4.   The fourth step, which is really the first, and the second, and the third, and the fourth, fifth, sixth, seventh and eighth, is what I call “titration.” And by titrating, by just dosing one small amount of experience at a time, this creates an increase in stability, resilience, and reorganization of the nervous system. So titration is about carefully touching into the smallest drop of survival-based arousal.

 Dr. Buczynski: So sort of like a homeopathic approach to trauma? A homeopathic dose level of approaching body experiences?

 Dr. Levine: Yes! Yes, that’s it! Yes, that is a really good analogy – and it may be more than just an analogy. You know, we have a number of homeopaths, particularly in the European and South American trainings – and, you know, they get it, they really get it; you know, the idea of the smallest amount of stimulus that get the body engaged in its own self-defense mechanisms.

5.   Then the fifth step is to provide corrective experiences by helping them have active experience that supplants or contradicts the passive response of collapse and helplessness. So as they recover active responses, they can feel empowered – they develop active defensive responses.

 “As they recover active responses, they can feel empowered – they develop active defensive responses.”

When animals are in the immobility response, when they are in the shut-down state, it’s normally time-limited.

 I was out on the beach the other day and some of the kids on the beach do this for fun – they will take one of the pigeons and hold it. They will come up very quietly behind the pigeon, hold around its wings so it can’t move, and then turn it over and it goes into this complete immobility response. It doesn’t move. It looks like it is dead – it is so-called “playing possum.”

 But then, if they [the kids] leave it for a moment upside-down there on the sand, after a few seconds, it pops out of this immobility state and flies off as though nothing had happened.

 But if you frighten the animal when it is coming up or if you frighten it when it is coming in, it stays in that immobility a longer amount of time, a much longer amount of time – particularly if you re-frighten it.

 So the thing is that we frighten ourselves. Normally the exiting out of immobility is time-limited. You go in and you go out. When people are coming out of immobility, if they are frightened of those sensations, fear then puts them back into immobility.

 So I call it “fear-potentiated immobility.”

6.   In this step, we uncouple the fear from the immobility and the person comes out of the immobility, back into life. And, again, when they come out there is usually a lot of activation, a lot of arousal. When the person comes out, we have to be prepared to help them contain that sensation of arousal and then move through that, back into homeostasis, balance and social engagement. So that is the sixth step.

“We uncouple the fear from the immobility and the person comes out of the immobility, back into life.”

7.   And the seventh step is to help them discharge and regulate the high arousal states, and redistribute the mass of the vital energy mobilized for life-preserving action, while freeing that energy to support higher-level brain functions.

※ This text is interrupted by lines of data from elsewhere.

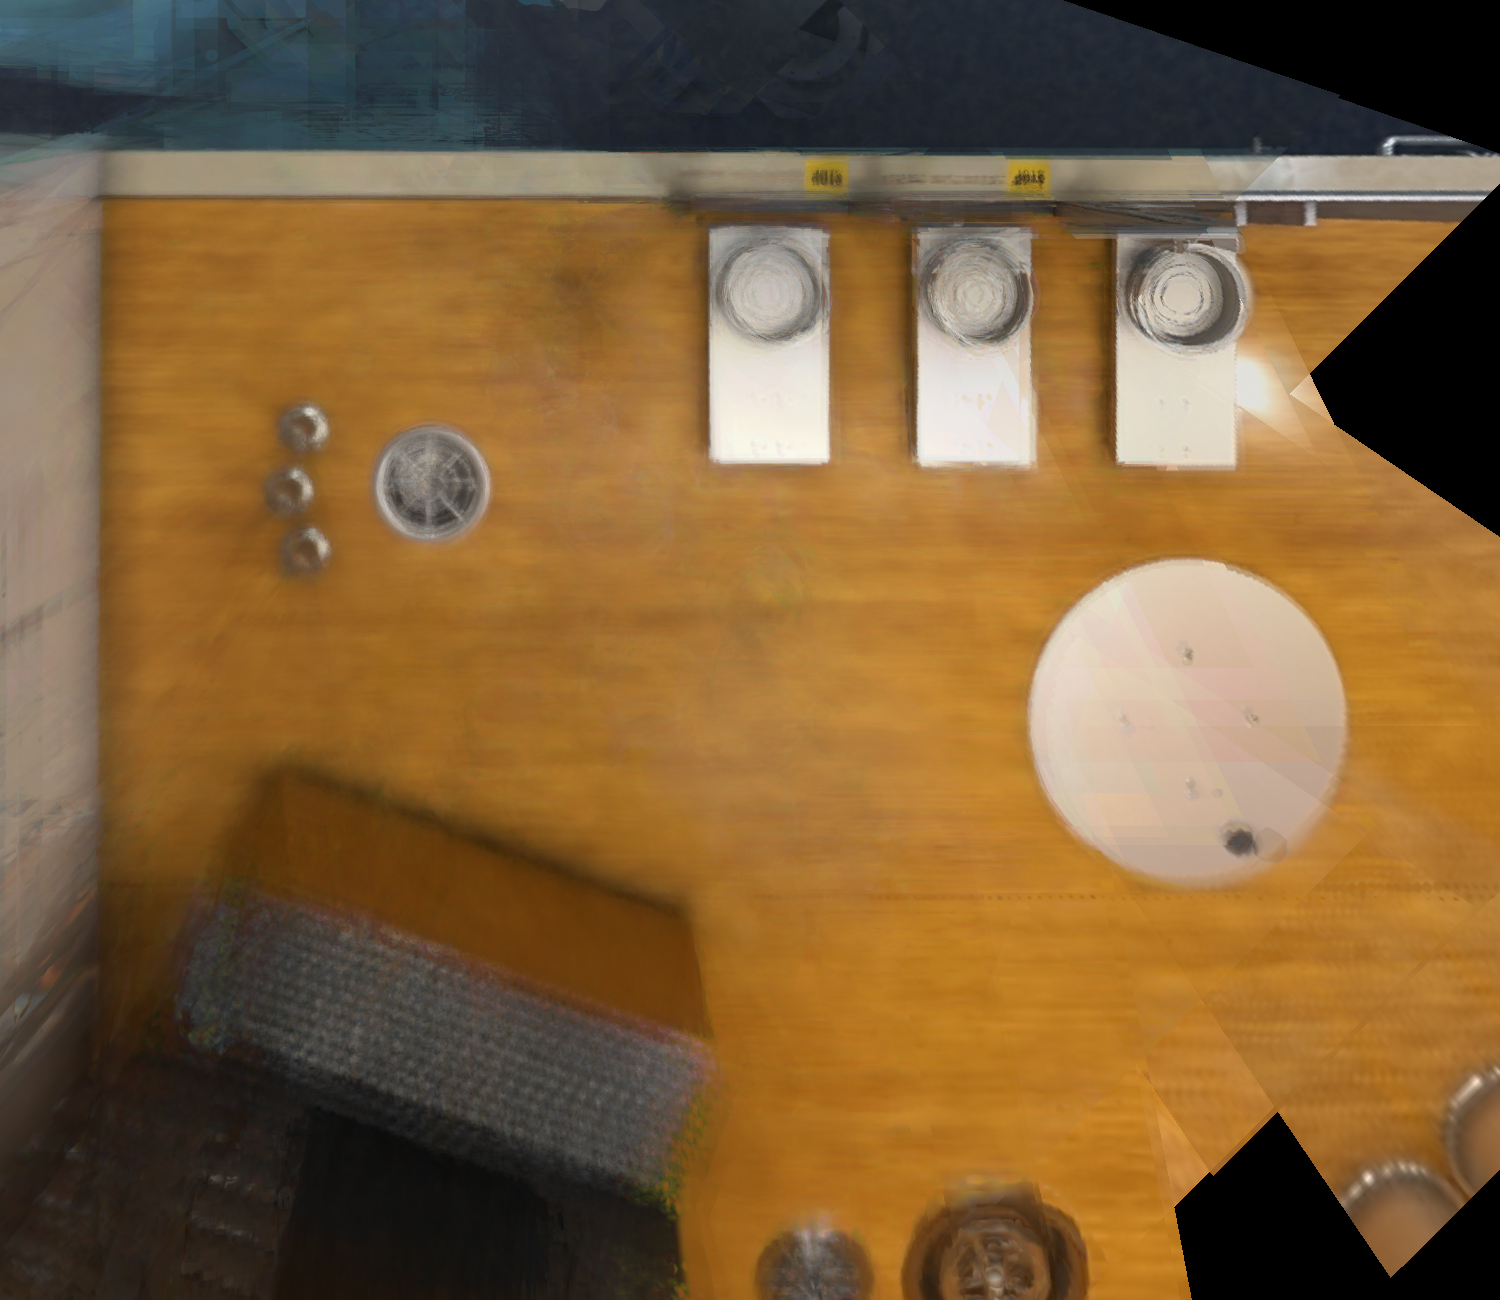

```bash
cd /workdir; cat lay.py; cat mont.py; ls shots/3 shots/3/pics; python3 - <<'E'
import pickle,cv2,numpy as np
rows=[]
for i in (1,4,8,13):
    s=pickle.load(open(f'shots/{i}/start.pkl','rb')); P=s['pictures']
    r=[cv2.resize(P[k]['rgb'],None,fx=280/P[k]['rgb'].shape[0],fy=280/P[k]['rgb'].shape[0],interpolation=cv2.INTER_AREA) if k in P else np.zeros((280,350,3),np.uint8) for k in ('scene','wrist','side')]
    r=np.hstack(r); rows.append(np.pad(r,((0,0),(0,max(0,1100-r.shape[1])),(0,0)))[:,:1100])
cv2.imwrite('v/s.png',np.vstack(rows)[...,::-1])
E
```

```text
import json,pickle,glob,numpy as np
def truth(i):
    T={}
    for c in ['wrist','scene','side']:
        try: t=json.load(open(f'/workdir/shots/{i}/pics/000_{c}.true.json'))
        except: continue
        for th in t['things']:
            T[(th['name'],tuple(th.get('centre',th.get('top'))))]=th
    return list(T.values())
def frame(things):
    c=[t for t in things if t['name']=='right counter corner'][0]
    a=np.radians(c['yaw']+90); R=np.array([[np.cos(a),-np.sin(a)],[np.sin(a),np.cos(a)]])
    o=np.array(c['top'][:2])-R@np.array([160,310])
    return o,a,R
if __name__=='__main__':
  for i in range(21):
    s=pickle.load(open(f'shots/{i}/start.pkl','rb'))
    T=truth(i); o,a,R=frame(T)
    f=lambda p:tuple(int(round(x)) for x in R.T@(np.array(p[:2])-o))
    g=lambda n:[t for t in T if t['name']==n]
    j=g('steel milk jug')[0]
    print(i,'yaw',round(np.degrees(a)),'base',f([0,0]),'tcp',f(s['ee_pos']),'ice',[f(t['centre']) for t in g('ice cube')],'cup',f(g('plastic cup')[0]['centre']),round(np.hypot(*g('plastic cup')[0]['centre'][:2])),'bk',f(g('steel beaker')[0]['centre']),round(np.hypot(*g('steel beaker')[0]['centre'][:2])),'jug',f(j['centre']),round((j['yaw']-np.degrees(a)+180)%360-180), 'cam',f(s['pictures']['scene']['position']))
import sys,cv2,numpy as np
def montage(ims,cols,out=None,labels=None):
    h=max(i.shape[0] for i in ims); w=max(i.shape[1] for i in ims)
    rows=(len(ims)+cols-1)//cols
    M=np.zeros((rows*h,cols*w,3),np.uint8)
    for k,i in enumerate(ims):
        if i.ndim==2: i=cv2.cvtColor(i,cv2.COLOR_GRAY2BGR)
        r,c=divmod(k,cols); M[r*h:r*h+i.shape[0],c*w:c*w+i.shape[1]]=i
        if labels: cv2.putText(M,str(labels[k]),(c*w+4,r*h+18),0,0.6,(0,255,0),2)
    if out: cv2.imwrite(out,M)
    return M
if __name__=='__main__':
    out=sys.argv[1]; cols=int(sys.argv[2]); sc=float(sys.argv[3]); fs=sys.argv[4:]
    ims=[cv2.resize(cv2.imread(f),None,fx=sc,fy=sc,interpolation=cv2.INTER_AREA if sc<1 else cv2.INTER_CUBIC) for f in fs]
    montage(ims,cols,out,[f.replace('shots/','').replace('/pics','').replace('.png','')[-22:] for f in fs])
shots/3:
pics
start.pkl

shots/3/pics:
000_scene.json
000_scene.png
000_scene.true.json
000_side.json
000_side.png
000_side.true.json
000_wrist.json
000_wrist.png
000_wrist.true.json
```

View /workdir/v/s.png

8.   Step eight is engaging self-regulation to restore dynamic equilibrium and relaxed alertness. I like that word better than “homeostasis” because homeostasis implies a static state, and this dynamic equilibrium is always shifting. So we go into a high level of arousal, but dynamically we turn to a balanced equilibrium.

9.   And then the ninth step is to help the person reorient in the here and now – help them to make contact with the environment, the room, wherever they are – the emergency room if it is the emergency room, the recovery room if it is the recovery room. We help them to reestablish the capacity for social engagement.